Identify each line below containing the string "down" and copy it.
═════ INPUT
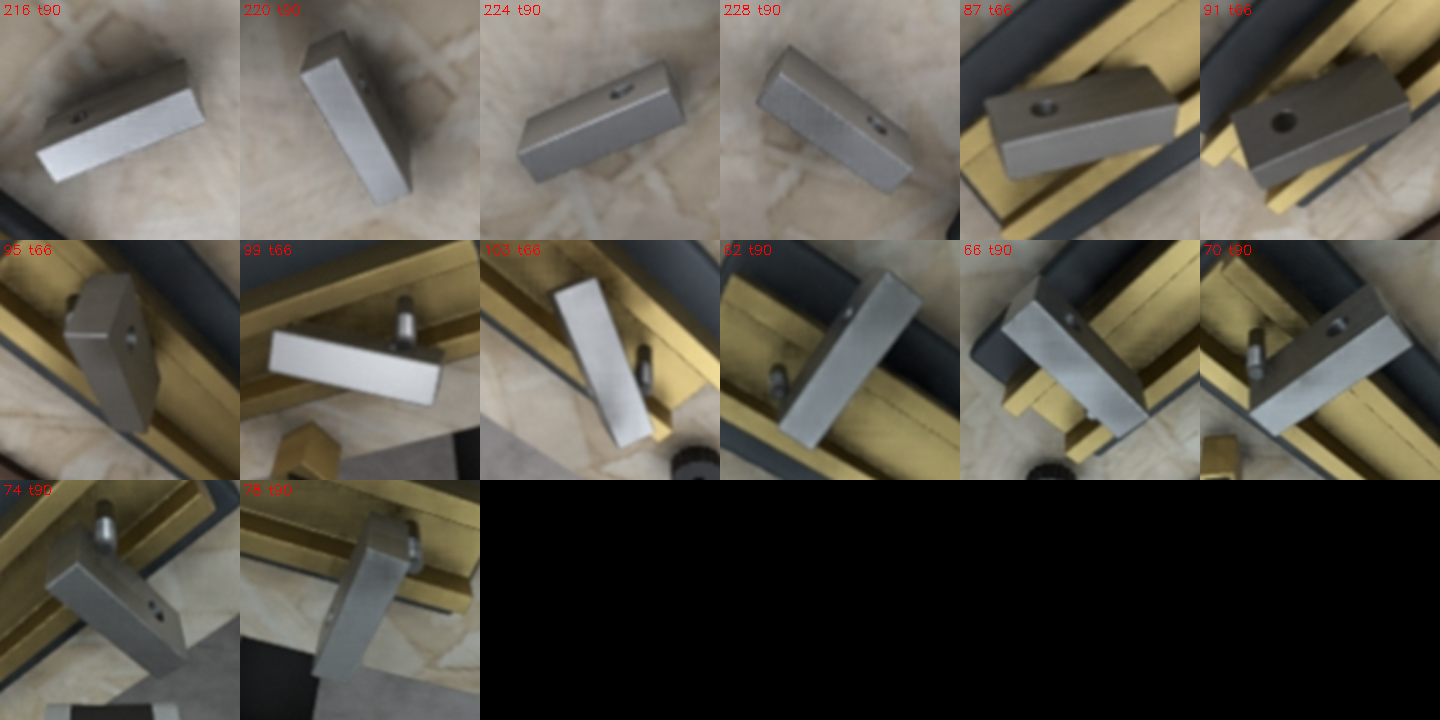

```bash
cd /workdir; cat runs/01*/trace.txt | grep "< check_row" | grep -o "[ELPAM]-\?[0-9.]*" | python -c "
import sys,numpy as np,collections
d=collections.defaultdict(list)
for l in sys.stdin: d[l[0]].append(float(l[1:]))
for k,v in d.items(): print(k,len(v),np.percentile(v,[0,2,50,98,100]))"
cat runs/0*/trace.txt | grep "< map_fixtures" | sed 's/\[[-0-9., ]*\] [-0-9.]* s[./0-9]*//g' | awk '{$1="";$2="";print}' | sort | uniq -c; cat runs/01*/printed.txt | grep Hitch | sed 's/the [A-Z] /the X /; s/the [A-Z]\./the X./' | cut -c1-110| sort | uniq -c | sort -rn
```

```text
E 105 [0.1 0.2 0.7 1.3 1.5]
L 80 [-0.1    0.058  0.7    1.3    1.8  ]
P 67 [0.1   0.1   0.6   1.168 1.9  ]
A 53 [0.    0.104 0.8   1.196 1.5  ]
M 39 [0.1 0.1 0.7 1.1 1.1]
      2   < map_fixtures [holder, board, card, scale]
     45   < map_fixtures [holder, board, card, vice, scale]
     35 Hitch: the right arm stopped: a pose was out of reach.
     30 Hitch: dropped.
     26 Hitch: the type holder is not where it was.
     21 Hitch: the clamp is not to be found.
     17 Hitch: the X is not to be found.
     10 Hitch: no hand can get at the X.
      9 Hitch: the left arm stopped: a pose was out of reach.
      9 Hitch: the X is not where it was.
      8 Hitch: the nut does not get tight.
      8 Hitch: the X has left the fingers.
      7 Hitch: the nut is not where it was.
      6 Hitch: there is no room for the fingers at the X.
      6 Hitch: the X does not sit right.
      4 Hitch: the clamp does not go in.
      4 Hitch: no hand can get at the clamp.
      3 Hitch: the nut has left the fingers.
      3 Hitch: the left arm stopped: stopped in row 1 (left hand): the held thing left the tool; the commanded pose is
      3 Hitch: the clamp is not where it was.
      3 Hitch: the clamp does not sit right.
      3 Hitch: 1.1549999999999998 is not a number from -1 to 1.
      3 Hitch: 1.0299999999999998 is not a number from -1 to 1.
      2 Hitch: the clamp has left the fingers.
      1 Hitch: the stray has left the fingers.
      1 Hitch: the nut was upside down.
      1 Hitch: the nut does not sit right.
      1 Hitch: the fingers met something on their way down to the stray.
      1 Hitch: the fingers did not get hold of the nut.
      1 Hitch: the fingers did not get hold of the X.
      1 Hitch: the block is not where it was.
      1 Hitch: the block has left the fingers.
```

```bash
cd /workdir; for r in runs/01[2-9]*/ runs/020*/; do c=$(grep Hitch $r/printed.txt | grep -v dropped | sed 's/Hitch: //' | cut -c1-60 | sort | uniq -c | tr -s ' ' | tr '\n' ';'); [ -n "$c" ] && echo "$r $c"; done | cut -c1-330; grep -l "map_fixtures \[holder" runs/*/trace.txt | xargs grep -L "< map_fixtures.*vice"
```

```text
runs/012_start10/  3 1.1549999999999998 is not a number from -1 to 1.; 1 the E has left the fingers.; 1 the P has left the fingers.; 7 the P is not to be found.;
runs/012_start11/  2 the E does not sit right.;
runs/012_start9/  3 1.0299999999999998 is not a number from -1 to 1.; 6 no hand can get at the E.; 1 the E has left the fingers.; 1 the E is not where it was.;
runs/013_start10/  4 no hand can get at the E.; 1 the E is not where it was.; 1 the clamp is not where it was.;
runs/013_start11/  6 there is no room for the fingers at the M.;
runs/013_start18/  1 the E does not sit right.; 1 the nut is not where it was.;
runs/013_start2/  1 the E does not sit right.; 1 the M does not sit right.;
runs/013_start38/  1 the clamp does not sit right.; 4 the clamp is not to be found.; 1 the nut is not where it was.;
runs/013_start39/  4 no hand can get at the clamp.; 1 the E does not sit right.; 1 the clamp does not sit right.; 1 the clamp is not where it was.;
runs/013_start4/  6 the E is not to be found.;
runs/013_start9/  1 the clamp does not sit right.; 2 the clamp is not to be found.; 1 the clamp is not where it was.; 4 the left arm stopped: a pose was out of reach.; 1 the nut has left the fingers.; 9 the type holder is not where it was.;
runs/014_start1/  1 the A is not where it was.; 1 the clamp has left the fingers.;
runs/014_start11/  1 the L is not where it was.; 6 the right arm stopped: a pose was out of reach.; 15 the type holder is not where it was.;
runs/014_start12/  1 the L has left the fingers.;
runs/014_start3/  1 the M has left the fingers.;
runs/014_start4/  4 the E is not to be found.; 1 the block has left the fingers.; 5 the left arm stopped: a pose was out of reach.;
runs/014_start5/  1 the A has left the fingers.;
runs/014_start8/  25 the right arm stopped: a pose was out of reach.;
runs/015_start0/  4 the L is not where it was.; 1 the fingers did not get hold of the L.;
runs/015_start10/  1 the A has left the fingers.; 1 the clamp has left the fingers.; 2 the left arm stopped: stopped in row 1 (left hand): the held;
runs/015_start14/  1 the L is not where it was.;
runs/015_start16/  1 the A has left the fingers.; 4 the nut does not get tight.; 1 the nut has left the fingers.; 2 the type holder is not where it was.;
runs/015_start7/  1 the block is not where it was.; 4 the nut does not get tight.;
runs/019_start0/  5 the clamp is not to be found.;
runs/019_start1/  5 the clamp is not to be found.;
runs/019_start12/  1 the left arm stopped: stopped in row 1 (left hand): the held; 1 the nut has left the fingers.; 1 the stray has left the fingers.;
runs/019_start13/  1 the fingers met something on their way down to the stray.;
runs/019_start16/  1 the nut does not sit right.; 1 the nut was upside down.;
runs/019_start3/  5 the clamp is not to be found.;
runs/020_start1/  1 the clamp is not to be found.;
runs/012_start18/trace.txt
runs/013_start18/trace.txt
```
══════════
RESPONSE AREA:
      1 Hitch: the nut was upside down.
      1 Hitch: the fingers met something on their way down to the stray.
runs/019_start13/  1 the fingers met something on their way down to the stray.;
runs/019_start16/  1 the nut does not sit right.; 1 the nut was upside down.;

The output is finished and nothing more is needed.